Saturday, October 27, 2012

We All Fall Down

 One thing I have to say about no hockey is that I have gotten out more.  I remember thinking at one point last year that I was watching my first fall in thirty years from my window.  This year, I've been able to wander out and around the neighborhood and marvel at the sights up close and personal.  It's amazing to see the explosion of color.   It's not like back home - Montana - actually.  The humidity sort of literally puts a damper on things, but that is a minor complaint.  I'm not sure that any words I can write here will do it justice, but there are some evenings when Cheyenne and I kick our way through the fallen leaves and gaze up at the trees in the local cemetery, and they seem almost like they are on fire as the last of the sun catches the reds and the golds.  And I think to myself how lucky I am to be here.  I caught myself sort of marveling at that fact recently as we made our way around the labyrinthine paths of the old cemetery, Cheyenne keeping her nose to the ground in constant pursuit of new and interesting smells, me with eyes on the treeline and my head in the clouds.  I would almost say I'm blessed because this is like a dream come true, but then I remember what it took to get me here.  I realize had I not lost a daughter, I would still be in Texas.  I would actually still be in debt.  We'd be struggling to pay the mortgage and keep up with the payments on the second mortgage we took out.  Greg would probably be doing the same job he had when I left, and I'd be a collections clerk.  Would she still be sick?  Maybe.  Probably actually.  So, I'd still be hiding the coffee under the doggie steps, I'd still be finding bags of vomit under the bed if I ventured into her room.  There would be the constant worry about how long her body could take it before shutting down on her.  I would have a pool, I would have my deer and my dogs, our friends would be close by, but life would be a struggle on a lot of levels, and there wouldn't be This.  This amazing city, with its zoo and museums.  This proximity to the team I've loved for so long.  This amazing fall.

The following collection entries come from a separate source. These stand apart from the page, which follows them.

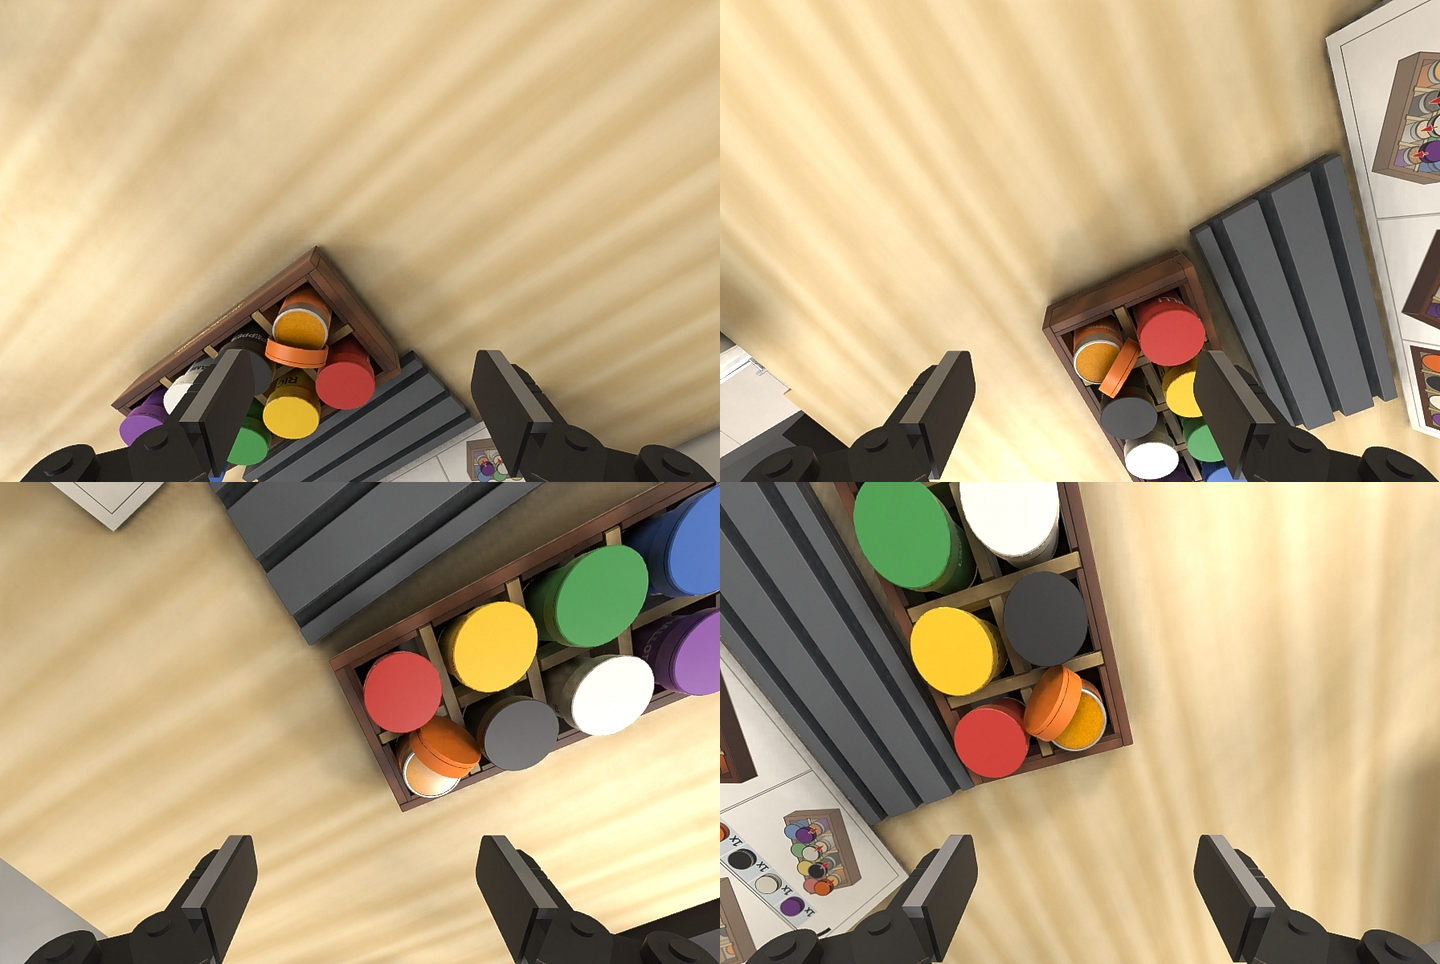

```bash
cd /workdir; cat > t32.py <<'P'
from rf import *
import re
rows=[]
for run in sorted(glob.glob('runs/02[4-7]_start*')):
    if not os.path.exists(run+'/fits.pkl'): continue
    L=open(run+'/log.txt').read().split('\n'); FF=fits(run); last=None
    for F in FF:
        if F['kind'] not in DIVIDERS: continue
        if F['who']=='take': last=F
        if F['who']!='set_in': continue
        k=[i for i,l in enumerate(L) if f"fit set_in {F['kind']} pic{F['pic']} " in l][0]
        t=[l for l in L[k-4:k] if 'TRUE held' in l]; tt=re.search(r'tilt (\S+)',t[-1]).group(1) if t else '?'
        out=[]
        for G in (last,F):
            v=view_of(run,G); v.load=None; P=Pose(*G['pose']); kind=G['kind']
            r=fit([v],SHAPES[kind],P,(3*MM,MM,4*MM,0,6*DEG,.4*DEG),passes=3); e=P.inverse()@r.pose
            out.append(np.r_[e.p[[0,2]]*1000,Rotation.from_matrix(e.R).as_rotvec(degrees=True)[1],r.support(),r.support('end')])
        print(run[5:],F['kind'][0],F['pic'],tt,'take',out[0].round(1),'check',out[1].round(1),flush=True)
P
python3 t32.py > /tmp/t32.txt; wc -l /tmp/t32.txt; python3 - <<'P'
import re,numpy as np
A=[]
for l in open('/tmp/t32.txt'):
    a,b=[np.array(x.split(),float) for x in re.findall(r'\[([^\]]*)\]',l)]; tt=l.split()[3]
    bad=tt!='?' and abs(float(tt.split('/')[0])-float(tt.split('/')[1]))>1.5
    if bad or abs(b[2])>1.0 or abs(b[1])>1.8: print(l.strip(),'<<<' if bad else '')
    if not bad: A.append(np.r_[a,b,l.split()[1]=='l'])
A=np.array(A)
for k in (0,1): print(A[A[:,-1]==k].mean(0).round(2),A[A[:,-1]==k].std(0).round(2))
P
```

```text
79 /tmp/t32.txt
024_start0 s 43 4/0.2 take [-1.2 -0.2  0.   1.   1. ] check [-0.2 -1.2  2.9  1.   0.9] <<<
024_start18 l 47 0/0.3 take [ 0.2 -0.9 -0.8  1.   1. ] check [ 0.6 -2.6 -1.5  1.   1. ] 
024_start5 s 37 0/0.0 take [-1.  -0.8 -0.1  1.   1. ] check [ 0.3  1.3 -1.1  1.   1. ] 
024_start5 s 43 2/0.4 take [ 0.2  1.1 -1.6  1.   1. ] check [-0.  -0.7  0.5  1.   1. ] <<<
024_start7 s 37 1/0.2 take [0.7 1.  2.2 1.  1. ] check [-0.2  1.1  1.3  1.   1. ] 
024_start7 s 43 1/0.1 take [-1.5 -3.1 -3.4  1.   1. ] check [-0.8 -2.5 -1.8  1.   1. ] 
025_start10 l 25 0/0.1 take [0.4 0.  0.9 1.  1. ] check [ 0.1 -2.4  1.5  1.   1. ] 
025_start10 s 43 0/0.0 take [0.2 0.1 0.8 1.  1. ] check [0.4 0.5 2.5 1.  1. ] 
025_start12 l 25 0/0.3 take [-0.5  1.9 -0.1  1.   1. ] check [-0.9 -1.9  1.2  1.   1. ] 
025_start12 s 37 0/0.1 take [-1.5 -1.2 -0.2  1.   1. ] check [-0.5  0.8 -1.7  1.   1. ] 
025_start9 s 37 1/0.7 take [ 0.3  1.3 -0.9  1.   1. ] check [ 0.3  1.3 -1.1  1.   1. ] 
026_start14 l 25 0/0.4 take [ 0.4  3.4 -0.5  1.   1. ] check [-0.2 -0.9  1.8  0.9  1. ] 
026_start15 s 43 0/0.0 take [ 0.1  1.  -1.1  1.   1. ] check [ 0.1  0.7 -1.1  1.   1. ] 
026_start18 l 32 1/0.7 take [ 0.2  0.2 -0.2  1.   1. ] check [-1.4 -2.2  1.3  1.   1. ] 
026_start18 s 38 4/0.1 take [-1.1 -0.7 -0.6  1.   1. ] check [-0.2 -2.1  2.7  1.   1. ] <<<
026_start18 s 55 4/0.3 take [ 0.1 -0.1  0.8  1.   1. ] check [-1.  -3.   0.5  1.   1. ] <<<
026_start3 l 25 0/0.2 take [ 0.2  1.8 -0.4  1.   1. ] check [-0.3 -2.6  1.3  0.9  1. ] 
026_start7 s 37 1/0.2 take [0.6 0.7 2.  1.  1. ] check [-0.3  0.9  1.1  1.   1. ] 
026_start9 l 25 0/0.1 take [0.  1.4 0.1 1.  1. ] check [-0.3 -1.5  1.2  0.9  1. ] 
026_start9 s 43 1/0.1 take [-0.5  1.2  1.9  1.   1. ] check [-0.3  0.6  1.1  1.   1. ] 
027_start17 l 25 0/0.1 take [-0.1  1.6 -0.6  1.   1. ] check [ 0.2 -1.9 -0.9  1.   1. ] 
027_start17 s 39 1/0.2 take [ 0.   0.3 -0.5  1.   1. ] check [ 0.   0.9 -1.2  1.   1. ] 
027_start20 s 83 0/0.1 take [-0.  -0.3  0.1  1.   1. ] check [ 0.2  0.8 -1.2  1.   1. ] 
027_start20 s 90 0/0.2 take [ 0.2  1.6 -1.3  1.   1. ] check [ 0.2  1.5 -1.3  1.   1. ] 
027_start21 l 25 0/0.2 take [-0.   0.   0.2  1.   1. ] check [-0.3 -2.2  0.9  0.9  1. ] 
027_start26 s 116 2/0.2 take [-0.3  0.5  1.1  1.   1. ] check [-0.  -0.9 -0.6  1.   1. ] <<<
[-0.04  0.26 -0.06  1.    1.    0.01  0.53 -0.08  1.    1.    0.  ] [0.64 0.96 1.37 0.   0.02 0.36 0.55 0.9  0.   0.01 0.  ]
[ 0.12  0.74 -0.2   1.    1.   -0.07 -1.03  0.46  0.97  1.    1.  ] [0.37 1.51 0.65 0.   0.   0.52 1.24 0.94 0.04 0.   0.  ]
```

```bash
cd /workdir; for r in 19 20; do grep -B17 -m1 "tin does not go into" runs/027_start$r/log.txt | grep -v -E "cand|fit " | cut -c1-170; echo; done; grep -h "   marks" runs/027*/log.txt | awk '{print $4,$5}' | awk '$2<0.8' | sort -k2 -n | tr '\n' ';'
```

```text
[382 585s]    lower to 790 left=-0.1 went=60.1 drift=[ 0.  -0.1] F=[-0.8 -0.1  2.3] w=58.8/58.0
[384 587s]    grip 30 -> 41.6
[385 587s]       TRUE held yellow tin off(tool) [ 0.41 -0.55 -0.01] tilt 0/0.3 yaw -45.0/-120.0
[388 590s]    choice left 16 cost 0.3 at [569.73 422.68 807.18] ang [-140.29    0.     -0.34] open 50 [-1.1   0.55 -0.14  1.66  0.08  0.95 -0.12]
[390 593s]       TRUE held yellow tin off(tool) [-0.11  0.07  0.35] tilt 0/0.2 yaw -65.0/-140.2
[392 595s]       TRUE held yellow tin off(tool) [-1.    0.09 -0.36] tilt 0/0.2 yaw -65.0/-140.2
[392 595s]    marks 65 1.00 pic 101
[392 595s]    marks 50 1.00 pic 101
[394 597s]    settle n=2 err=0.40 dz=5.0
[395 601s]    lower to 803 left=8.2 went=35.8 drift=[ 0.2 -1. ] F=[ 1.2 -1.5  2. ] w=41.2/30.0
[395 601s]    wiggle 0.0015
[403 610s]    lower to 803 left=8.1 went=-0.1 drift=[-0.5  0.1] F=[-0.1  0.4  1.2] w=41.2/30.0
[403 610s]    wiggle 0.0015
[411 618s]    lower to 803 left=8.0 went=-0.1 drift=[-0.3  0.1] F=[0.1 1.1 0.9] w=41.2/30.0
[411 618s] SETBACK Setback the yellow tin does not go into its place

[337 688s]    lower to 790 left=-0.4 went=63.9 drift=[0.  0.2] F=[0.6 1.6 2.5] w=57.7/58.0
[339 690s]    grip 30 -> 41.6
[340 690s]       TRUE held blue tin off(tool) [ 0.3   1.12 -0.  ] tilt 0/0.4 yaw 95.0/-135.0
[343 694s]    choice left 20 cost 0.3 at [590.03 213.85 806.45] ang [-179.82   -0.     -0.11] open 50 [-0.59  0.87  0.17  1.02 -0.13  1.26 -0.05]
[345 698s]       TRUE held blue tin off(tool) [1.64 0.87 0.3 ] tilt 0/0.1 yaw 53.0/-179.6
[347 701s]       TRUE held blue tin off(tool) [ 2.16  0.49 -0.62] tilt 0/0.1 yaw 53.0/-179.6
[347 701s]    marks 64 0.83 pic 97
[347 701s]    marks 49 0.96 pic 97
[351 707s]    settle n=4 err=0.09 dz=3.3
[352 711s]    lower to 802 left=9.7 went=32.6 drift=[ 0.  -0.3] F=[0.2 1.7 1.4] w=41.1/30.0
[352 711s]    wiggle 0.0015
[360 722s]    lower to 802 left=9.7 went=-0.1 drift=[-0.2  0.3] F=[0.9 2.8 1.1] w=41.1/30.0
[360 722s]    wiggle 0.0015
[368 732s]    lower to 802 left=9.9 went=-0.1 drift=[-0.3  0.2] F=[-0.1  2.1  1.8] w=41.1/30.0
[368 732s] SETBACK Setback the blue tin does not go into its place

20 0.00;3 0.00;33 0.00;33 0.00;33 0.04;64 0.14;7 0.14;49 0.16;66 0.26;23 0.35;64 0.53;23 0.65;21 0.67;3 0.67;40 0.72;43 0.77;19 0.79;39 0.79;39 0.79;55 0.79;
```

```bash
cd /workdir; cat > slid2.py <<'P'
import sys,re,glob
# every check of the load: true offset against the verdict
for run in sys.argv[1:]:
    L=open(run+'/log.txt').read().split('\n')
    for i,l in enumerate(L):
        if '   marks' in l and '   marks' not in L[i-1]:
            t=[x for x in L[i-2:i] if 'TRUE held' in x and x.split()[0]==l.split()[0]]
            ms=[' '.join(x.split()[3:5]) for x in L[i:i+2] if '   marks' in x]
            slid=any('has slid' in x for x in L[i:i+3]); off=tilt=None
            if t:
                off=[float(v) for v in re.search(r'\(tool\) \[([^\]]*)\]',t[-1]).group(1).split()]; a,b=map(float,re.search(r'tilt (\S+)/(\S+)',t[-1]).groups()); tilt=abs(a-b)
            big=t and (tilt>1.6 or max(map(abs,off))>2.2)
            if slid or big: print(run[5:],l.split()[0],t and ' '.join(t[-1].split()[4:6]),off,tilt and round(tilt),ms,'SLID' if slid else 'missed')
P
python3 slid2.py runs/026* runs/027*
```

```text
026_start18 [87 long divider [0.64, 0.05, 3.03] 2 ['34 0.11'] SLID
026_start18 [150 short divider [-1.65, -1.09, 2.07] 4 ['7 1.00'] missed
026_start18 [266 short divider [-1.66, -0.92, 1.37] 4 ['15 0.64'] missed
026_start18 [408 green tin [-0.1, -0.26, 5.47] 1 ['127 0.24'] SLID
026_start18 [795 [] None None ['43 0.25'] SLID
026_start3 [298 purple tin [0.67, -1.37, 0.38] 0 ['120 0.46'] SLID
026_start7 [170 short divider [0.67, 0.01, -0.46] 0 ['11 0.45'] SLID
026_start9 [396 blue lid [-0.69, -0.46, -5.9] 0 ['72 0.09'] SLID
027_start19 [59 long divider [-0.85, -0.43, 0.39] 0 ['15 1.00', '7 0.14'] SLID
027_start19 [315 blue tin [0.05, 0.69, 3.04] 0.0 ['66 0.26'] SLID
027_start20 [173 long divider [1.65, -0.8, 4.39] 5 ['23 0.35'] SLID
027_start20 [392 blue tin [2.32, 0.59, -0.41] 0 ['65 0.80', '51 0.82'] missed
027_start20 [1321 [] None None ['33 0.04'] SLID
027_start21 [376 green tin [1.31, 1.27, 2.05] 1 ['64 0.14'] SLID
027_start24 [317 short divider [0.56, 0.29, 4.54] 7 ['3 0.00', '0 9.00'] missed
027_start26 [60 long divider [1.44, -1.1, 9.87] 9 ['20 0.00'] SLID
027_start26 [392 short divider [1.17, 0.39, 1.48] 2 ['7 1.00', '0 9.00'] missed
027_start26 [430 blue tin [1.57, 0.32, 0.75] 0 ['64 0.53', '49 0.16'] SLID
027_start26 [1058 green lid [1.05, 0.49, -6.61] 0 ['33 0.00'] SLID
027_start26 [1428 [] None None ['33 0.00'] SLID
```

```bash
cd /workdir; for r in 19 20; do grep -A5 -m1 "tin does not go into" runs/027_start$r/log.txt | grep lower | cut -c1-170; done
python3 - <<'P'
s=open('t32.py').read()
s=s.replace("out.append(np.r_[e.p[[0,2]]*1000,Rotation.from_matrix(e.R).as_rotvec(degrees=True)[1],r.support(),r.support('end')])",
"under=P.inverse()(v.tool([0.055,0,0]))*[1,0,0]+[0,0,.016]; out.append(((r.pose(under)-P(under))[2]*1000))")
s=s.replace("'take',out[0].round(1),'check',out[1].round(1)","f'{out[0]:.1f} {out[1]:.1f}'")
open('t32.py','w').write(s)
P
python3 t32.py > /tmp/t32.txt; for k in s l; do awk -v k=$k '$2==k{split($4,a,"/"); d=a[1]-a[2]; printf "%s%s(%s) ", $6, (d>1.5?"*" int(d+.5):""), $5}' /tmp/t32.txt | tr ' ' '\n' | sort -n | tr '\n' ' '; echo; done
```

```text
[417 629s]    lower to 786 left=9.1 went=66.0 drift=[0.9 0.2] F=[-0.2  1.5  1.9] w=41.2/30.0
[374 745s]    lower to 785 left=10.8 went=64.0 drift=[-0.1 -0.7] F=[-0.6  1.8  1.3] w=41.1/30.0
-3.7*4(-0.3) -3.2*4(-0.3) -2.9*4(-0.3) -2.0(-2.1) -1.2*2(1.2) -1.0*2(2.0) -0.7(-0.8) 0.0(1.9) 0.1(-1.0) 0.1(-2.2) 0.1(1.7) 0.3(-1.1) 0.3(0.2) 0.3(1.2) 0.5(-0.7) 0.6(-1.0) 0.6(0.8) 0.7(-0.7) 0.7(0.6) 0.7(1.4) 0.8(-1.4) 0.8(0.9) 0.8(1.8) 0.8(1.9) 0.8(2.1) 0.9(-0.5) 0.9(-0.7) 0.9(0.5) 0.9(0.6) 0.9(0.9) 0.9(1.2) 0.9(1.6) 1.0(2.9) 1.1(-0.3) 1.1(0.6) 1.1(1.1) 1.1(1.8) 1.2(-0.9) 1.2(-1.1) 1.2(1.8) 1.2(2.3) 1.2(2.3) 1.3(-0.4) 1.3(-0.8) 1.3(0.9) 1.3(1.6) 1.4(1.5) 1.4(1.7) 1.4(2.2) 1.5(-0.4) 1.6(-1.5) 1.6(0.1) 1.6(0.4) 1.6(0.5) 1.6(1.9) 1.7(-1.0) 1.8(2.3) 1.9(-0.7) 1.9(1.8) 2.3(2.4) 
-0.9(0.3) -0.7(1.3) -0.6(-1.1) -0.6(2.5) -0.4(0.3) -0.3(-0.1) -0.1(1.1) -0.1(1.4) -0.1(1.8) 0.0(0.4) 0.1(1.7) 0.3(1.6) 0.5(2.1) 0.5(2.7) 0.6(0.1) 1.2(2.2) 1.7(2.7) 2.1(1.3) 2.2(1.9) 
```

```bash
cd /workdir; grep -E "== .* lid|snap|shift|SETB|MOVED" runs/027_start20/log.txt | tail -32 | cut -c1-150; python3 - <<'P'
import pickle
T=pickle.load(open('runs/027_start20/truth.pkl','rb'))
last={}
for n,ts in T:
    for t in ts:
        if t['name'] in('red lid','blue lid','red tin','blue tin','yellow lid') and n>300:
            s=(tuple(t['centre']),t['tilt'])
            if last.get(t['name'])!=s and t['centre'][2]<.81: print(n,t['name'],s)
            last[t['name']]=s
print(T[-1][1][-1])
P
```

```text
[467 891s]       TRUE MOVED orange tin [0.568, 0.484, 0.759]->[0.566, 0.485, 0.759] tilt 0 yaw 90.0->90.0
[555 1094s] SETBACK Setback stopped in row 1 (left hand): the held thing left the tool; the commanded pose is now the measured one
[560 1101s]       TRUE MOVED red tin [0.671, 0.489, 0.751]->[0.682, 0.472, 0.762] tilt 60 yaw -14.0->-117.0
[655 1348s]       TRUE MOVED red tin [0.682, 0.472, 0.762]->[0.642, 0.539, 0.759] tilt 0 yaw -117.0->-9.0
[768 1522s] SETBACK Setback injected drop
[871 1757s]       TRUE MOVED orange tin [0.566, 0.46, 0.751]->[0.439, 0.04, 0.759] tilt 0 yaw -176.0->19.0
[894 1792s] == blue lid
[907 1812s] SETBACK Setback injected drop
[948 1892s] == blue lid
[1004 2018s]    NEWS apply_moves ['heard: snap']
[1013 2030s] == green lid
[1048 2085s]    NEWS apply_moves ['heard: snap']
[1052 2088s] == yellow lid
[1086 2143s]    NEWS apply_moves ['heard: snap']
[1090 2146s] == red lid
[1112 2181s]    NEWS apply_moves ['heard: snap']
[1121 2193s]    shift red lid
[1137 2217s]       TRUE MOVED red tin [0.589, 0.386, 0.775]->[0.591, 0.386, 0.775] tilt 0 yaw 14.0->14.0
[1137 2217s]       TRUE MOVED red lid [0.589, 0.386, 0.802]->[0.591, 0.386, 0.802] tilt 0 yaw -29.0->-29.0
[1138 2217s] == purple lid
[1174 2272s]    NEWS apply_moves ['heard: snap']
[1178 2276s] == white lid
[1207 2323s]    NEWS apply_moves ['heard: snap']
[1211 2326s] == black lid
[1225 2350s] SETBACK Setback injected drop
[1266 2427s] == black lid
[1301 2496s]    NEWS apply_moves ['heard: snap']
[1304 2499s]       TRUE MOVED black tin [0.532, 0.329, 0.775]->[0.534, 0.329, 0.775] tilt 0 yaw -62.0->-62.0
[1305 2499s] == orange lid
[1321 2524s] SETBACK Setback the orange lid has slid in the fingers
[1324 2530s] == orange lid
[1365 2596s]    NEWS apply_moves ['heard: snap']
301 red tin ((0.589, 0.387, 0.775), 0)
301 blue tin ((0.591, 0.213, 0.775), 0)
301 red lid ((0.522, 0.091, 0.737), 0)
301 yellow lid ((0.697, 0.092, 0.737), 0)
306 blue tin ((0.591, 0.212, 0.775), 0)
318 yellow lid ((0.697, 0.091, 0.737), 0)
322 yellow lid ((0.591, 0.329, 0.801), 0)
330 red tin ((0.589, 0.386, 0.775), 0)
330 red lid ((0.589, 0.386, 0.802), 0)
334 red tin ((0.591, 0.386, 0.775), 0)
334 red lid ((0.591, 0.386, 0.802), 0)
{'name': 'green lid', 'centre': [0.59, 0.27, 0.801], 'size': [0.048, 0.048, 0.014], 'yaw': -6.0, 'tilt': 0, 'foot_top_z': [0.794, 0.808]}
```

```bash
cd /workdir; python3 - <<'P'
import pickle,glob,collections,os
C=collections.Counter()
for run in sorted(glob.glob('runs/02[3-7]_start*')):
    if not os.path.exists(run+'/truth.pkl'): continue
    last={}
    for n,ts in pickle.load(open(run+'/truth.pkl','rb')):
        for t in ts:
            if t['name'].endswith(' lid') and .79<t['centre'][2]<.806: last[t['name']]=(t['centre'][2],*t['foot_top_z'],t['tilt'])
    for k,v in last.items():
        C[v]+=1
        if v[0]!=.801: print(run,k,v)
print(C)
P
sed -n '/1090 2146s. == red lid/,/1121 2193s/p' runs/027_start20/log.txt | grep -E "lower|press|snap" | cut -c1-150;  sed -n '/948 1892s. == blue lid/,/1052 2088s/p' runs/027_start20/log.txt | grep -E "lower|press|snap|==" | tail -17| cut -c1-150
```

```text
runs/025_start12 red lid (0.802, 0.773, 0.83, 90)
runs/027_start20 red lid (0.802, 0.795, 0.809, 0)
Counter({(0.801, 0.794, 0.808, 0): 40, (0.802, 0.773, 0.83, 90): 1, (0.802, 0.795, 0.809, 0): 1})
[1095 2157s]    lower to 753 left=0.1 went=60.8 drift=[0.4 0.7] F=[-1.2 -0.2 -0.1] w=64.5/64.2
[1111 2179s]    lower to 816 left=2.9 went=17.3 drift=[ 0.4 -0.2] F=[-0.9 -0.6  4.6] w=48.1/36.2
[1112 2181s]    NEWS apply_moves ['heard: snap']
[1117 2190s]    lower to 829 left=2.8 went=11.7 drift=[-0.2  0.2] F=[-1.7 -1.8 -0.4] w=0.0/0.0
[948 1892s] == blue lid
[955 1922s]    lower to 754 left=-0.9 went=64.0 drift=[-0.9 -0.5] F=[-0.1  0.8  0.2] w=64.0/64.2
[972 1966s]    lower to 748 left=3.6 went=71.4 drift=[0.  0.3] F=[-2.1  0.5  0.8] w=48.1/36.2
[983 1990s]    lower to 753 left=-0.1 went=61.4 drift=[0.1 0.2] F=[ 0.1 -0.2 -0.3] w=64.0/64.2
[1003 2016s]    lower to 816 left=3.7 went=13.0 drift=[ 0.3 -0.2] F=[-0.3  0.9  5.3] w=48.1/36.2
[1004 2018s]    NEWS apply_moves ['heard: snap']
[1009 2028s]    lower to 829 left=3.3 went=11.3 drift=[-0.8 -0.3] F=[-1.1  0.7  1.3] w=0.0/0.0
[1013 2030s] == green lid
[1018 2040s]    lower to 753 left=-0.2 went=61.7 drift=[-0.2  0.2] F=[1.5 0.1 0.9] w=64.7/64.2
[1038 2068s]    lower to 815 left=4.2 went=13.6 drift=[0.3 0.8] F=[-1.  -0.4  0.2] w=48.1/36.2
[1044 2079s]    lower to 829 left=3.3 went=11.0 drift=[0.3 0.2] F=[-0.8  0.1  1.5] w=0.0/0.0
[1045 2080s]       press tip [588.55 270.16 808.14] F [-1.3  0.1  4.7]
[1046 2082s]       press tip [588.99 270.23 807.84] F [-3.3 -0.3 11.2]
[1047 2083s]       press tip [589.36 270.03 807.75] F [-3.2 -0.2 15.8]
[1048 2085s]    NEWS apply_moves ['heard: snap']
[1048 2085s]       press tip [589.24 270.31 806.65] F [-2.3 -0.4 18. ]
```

Life isn't a total bed of roses.  My job can be stressful and steeped in negativity.  I can't take vacation because there is no one to cover one of the tasks I'm responsible for - or at least not without undue burden on others - so I may not be at burn out, but I'm definitely crispy around the edges.  There's the stress of Greg worrying over his brother, there is the tug of money (sometimes made worse by living in a city with so many wonderful things to do), and we still worry about Marissa.  But, the truth of the matter is, life is so much easier than it was.  It's a plain and hard fact of losing someone who has been sick for a long time.  I noticed it right away actually.  How quiet the house was.  Actually, at first, that quiet was nearly deafening.  I hated being in the house by myself because it nearly screamed the silence at me.  But, we could do things and have things around the house that we hadn't been able to for a long time.  We could leave for a movie and not worry about what was happening back at the house.  And the rest of your life opens up in front of you.  It's just the way it is.  It adds a layer to living with grief that others don't have.  If your loved one is just suddenly taken from you, say in an accident, or a sudden and quick illness, your life shifts, but there is not that competing sensation of no longer having all those responsibilities mixed with the grief.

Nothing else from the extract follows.